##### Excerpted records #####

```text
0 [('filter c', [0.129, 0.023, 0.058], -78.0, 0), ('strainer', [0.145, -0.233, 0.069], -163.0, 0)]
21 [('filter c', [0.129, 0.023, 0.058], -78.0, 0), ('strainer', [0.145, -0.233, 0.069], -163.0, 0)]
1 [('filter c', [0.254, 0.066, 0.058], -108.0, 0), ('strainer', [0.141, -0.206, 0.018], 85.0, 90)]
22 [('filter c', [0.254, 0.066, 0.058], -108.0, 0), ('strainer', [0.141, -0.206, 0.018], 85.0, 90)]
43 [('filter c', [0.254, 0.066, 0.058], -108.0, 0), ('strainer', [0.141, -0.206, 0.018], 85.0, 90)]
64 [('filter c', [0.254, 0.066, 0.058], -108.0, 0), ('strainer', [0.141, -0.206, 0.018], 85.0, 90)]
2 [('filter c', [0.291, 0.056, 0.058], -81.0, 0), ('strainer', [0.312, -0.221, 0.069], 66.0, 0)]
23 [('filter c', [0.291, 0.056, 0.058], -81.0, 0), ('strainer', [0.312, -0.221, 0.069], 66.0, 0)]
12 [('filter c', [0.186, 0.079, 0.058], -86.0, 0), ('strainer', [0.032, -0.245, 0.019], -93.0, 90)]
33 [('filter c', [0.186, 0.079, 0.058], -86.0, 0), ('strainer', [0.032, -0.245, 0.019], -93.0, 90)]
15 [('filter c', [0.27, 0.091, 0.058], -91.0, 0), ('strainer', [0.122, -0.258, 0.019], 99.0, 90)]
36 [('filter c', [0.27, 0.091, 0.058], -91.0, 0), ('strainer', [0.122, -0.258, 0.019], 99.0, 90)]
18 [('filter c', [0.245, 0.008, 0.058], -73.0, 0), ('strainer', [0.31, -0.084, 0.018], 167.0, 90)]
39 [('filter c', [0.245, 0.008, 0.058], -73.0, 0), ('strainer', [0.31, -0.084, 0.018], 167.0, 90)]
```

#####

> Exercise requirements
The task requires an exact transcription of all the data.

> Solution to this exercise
```text
0 [('filter c', [0.129, 0.023, 0.058], -78.0, 0), ('strainer', [0.145, -0.233, 0.069], -163.0, 0)]
21 [('filter c', [0.129, 0.023, 0.058], -78.0, 0), ('strainer', [0.145, -0.233, 0.069], -163.0, 0)]
1 [('filter c', [0.254, 0.066, 0.058], -108.0, 0), ('strainer', [0.141, -0.206, 0.018], 85.0, 90)]
22 [('filter c', [0.254, 0.066, 0.058], -108.0, 0), ('strainer', [0.141, -0.206, 0.018], 85.0, 90)]
43 [('filter c', [0.254, 0.066, 0.058], -108.0, 0), ('strainer', [0.141, -0.206, 0.018], 85.0, 90)]
64 [('filter c', [0.254, 0.066, 0.058], -108.0, 0), ('strainer', [0.141, -0.206, 0.018], 85.0, 90)]
2 [('filter c', [0.291, 0.056, 0.058], -81.0, 0), ('strainer', [0.312, -0.221, 0.069], 66.0, 0)]
23 [('filter c', [0.291, 0.056, 0.058], -81.0, 0), ('strainer', [0.312, -0.221, 0.069], 66.0, 0)]
12 [('filter c', [0.186, 0.079, 0.058], -86.0, 0), ('strainer', [0.032, -0.245, 0.019], -93.0, 90)]
33 [('filter c', [0.186, 0.079, 0.058], -86.0, 0), ('strainer', [0.032, -0.245, 0.019], -93.0, 90)]
15 [('filter c', [0.27, 0.091, 0.058], -91.0, 0), ('strainer', [0.122, -0.258, 0.019], 99.0, 90)]
36 [('filter c', [0.27, 0.091, 0.058], -91.0, 0), ('strainer', [0.122, -0.258, 0.019], 99.0, 90)]
18 [('filter c', [0.245, 0.008, 0.058], -73.0, 0), ('strainer', [0.31, -0.084, 0.018], 167.0, 90)]
39 [('filter c', [0.245, 0.008, 0.058], -73.0, 0), ('strainer', [0.31, -0.084, 0.018], 167.0, 90)]
```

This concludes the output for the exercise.